The two variables are exactvalue, for example given that one apple costs 10 NTD, so 2 apples cost 20 NTD. But this case is talking about chance which is not exact value. It means the probability of rain today is perhaps 80% as opposed to 70%. Thus, Joe should concern that this is the probability. He should think about the probability methods and 70% chance of rain every day doesn’t depend on the day before.
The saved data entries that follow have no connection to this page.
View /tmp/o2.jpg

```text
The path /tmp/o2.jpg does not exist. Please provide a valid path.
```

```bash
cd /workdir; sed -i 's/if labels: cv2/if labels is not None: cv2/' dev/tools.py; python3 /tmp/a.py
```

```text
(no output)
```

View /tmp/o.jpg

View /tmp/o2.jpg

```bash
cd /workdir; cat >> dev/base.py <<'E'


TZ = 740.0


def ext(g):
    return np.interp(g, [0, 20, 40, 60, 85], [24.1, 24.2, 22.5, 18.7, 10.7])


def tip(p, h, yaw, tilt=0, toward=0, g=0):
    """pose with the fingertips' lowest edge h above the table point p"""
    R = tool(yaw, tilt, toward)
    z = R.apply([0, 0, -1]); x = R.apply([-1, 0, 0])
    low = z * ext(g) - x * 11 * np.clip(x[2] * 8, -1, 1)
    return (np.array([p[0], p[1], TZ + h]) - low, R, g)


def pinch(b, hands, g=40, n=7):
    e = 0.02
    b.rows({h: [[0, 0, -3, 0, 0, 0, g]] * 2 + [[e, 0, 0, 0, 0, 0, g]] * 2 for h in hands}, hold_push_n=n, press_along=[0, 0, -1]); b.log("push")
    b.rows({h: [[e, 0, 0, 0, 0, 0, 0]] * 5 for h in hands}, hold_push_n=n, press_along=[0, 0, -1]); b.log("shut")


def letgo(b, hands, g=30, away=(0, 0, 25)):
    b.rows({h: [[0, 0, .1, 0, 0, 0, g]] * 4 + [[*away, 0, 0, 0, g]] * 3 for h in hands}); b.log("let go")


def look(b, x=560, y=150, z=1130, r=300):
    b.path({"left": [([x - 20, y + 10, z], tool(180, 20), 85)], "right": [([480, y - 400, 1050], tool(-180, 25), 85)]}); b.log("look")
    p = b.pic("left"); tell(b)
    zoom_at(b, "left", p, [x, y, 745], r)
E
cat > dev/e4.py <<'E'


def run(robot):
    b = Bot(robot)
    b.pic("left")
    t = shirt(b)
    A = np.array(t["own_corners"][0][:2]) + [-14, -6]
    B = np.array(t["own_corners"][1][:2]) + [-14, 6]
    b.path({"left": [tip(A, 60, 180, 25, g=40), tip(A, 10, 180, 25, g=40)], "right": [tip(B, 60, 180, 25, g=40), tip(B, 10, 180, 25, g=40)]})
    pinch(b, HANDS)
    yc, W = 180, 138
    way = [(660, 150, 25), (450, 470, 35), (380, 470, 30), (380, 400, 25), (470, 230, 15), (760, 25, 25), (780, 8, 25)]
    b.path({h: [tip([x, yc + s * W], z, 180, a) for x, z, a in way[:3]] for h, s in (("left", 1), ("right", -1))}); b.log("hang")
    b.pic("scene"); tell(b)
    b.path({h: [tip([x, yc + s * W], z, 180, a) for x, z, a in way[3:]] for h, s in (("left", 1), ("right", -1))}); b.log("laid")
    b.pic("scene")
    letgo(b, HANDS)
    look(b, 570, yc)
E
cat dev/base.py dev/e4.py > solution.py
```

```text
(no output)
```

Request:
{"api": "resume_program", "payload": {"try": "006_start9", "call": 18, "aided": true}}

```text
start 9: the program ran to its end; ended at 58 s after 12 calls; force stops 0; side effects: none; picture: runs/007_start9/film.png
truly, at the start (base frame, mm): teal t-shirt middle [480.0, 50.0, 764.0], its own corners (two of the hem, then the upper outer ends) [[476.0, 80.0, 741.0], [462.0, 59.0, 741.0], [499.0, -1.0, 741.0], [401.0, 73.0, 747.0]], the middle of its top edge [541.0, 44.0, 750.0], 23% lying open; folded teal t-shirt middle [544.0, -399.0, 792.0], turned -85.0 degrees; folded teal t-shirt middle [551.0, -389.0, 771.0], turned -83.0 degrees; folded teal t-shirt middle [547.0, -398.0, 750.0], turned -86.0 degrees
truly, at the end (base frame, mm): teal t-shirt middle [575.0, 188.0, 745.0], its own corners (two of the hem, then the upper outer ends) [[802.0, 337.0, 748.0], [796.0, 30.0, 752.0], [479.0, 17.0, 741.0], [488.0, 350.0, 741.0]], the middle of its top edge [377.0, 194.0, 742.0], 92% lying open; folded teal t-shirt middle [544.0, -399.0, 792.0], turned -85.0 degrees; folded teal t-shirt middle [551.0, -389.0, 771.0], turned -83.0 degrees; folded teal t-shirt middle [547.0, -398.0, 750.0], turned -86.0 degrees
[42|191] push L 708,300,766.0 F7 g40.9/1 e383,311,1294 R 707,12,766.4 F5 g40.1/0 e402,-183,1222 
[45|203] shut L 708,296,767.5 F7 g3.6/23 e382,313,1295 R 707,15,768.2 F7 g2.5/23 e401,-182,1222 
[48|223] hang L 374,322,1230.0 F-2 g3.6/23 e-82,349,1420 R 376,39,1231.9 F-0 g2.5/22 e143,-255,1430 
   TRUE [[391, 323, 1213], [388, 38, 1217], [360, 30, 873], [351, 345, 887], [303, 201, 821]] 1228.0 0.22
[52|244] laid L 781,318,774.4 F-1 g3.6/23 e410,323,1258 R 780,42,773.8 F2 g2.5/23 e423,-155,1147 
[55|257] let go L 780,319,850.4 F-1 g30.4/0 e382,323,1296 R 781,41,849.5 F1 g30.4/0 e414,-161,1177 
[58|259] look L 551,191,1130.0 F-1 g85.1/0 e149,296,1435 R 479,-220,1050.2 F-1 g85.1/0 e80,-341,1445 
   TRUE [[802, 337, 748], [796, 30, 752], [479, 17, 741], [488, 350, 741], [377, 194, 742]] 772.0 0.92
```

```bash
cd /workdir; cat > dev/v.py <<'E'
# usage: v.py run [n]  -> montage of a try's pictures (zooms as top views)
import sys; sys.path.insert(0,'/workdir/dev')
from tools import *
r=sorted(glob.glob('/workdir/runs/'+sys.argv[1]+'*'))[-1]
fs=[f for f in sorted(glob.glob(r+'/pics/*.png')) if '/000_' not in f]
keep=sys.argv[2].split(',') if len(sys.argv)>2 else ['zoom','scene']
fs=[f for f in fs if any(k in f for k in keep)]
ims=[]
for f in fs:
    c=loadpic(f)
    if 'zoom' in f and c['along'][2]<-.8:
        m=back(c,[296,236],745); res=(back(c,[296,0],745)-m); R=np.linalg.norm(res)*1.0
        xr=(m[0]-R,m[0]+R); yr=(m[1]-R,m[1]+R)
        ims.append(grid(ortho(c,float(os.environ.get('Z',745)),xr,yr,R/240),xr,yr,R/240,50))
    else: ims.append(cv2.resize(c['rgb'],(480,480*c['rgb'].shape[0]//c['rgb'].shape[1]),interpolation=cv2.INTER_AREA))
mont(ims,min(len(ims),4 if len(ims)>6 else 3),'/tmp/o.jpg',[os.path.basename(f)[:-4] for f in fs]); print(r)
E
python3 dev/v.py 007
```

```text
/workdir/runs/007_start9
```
第2章概率的概念及應用案例研究,解決方案案例研究WTVX的是,有一個weatherperson誰是Amarican氣象學會(AMS)的成員中唯一站 - 喬胡默爾 - 誰總是想尋找創新的方法,使天氣有趣的實際廣播期間邀請的問題什麼機會是越來越雨15天下個月(30天),如果會有雨每天70%的機會,在一天(晴雨)什麼情況是不以任何方式依賴於前一天發生了什麼事?喬的錯誤喬的快速計算研究:(70%)*(15天/ 30天)=(70%)*(1/2)= 35%二項分佈=>二項式公式ř成功在n次試驗的概率=

試驗N =數量R =一些成功P =任何單一試驗成功的概率Q = 1 - P =失敗的概率1.什麼是讓雨15天在未來30天內的機會?我們希望找到讓雨15天在未來30天內的概率。因此,雨每天的機率為70%,並且會發生什麼在一個工作日(晴雨)不以任何方式依賴於前一天發生的事情。在這種情況下;N =天數= 30R =陰雨天數= 15p值=下雨的概率= 70%= 0.70Q = 1-P =太陽1- 0.70 =概率= 30%= 0.302.你認為對有關天氣在未來30天喬的假設?Sajeena Vivatbutsiri _ G1022241301Mayy阮_ G1022241009ř成功在n次試驗的概率因此,得到的雨水15天下一30天的概率是1.06%。 - 喬的假設,讓雨15天未來30天(35%)的機率是錯誤的。他用三個規則的規則。此方法是找到的數學比例第四術語時三個項是已知的。它是基於這樣的原則,第一和第四方面(稱為極值)的乘積等於所述第二項和第三項的產物(稱為單元)。

這兩個變量是exactvalue,例如因為一個蘋果花費10 NTD,所以2個蘋果花20台幣。但是,這種情況下談論機會這是不準確的值。這意味著當今下雨的概率是可能的80%,而不是70%。因此,喬應該關注,這是概率。他應該想想概率方法和70%的機率下雨,每天不依賴於前一天。